There have been many changes for gig workers since before the pandemic. For example, pay rates for some industrial workers have risen by 40%. However, attracting contingents and keeping them engaged — from light industrial workers to high-end computer engineers — takes more than just increasing pay. It’s about listening to what they want and adapting to meet the unique needs of particular groups of workers.
“The biggest thing for us is we understand not just the market, but we understand the workforce,” said Cathy Penrod, director of workforce management, Menasha Packaging. “[I] and my team will go out and we will do focus groups to learn what the workforce wants.”
Penrod and other contingent workforce experts weighed in on what it takes during a panel discussion titled “Talent in the Driver’s Seat: New Perspectives on Managing Gig Workers” at SIA’s Collaboration in the Gig Economy conference held late September in Dallas. It was moderated by Subadhra Sriram, editor and publisher, media products, at SIA.

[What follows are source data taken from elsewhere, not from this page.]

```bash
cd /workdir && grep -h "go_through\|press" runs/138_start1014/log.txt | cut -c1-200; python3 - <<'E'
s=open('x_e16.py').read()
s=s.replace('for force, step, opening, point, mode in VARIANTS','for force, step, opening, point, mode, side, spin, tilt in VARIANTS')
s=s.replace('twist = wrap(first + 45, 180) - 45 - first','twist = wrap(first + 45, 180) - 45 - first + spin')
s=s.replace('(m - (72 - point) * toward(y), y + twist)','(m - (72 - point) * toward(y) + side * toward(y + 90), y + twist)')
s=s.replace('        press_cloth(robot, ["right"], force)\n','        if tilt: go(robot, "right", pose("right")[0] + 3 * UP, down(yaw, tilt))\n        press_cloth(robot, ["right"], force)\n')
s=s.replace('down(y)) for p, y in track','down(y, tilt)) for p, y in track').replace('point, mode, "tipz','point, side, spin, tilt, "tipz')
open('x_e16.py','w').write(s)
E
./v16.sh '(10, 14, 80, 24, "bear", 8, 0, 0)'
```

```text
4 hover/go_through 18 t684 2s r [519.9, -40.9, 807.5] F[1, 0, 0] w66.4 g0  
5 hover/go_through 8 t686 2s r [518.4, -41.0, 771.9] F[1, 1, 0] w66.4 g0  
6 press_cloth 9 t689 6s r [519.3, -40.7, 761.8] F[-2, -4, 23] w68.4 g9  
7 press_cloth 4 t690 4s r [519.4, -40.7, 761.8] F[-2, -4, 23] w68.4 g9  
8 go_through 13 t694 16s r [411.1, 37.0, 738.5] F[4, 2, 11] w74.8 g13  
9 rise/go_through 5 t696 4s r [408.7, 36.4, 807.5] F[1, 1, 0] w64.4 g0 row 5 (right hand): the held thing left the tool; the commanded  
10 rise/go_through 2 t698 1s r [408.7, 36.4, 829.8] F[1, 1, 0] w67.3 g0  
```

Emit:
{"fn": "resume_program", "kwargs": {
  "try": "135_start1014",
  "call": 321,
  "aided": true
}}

One example of change Penrod’s organization made based on worker feedback was in how workers enter some types of facilities. Contingents had been standing in line to get inside, but there were concerns that some workers were jumping the line, leading to problems.
“They now come to work, they don’t have to get up at three in the morning to try and make their shift,” she said. “They can get there, they sign in, they’re confirmed, and then they feel more comfortable because there isn’t somebody trying to jump the line.”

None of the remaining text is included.